Я возвратился в Штаты, где меня никто не ждал. Приехал домой — дом был пуст. Я теперь все делал очень медленно, потому что чувствовал себя глубоко несчастным и постоянно нуждался в отдыхе. Все рухнуло; я жил, ощущая вкус собственной крови во рту. Мое бегство из Лондона было столь стремительным, что никто не знал, куда я подевался, и почта, естественно, не приходила. Я написал самому себе открытку:
Дорогой Пол,
как поживаешь? Давно тебя не видел. Надеюсь, скоро встретимся. Держись.
Пол.
Через два-три дня я обнаружил сей текст между страниц какой-то книги. Сначала я улыбнулся, но потом, испугавшись, что кто-нибудь может его прочесть и решить, будто я повредился в уме, порвал открытку на мелкие кусочки. Приходя домой, я никогда не включал все лампы, предпочитая видеть вокруг как можно меньше — не замечать, до чего пустой стала моя жизнь. Часть дома оставалась темной.

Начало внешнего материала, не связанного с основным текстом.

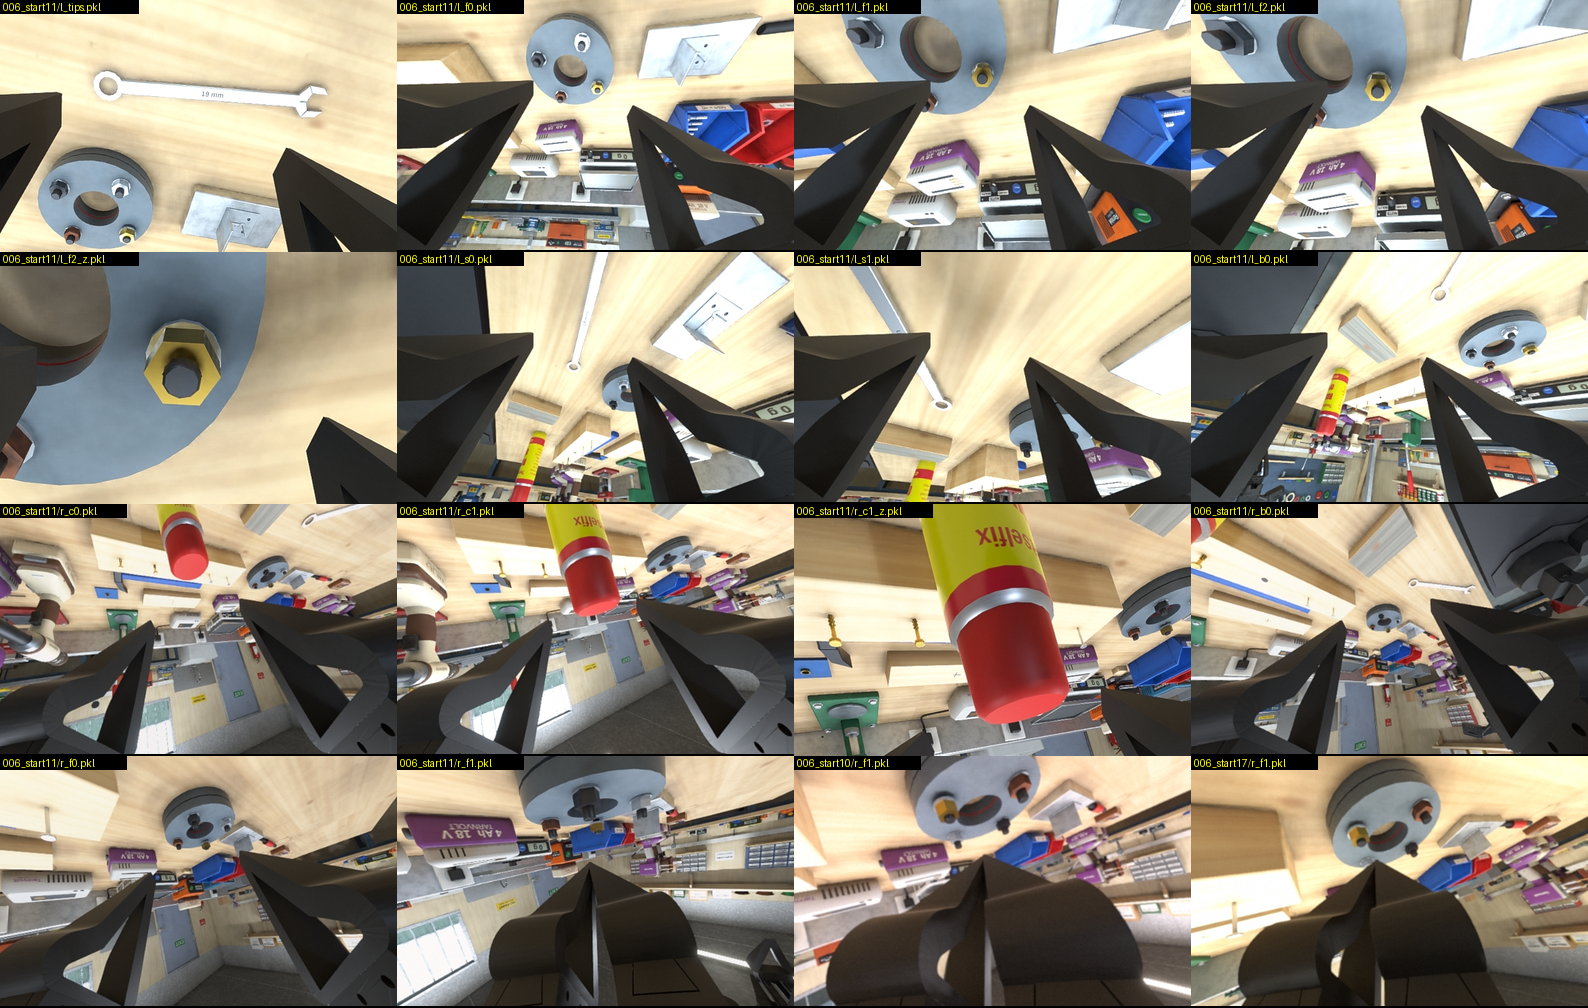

Холодильник был заполнен наполовину, на сушилке — одно полотенце вместо двух, у стола — один стул, на столе один стакан, а не два, на подъездной дорожке у дома — одна машина, и, как уже говорилось где-то раньше, я стал спать на левой стороне широкой кровати. Вторая половина оставалась незанятой. Я был слишком стар, чтобы учиться спать посредине.
Тоска заполонила меня целиком; горе подобно болезни, я слишком ослабел, чтобы писать или отправиться в путешествие. Вместо этого я вдруг увлекся счетом. Это было чисто научное увлечение, способ перевести свою жизнь в цифры.